Q: What about indigenous communities who have lived off the land for thousands of years but now face food insecurity because of climate change which is disproportionately a result of developed countries like the US and their food systems and consumption patterns which go way beyond food waste? Won’t exporting the Western diet through trade or encouraging this diet through “access to greater technology” only serve to aggravate climate change?

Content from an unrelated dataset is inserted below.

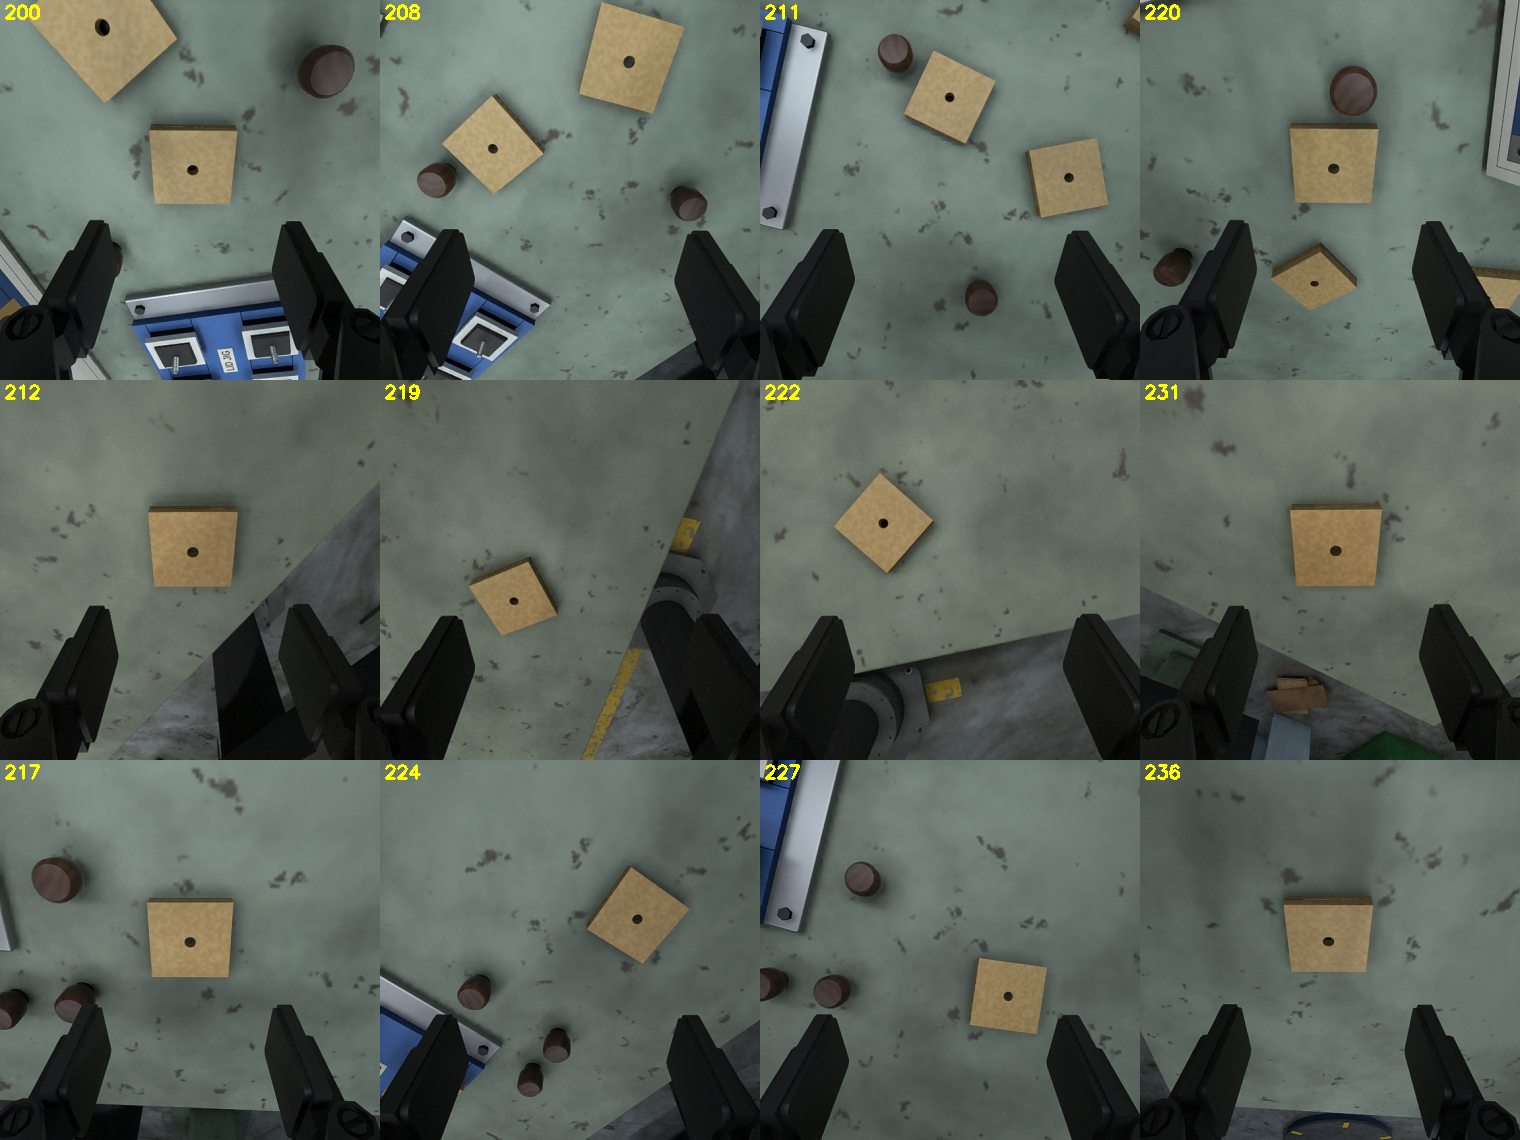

A: This question has a lot in it. Ultimately, consumers are sovereign in free markets. That means they act on their preferences and get the sort of food they are willing and able to pay for. Cost has been a driving force and because many of the social and environmental factors that the questioner is concerned about do not get directly priced into the food products that cause them, we make some sub-optimal choices as consumers. Perhaps there might be a tradable permit that requires producers and processors to purchase permits for the externalities they produce. This creates a market for social and environmental consequences whereupon interest groups, concerned individuals and low-emissions farms can compete with conventional agriculture for the permits. Food will be more expensive in terms of its grocery store price but “more affordable” in the longer term assuming those who bid for the permits do so intelligently and with accurate information. This takes us back, though, to education as a key ingredient to sustainability and food security.
In 2011, The Economist magazine published a comprehensive review article on feeding the world called The 9 billion-people question. The article covers, in abbreviated form, some of the same issues as our book How to Feed the World. It is a complementary resource to the material in our book and is loaded with useful examples, including some of the examples and evidence that we mentioned in passing during the webinar.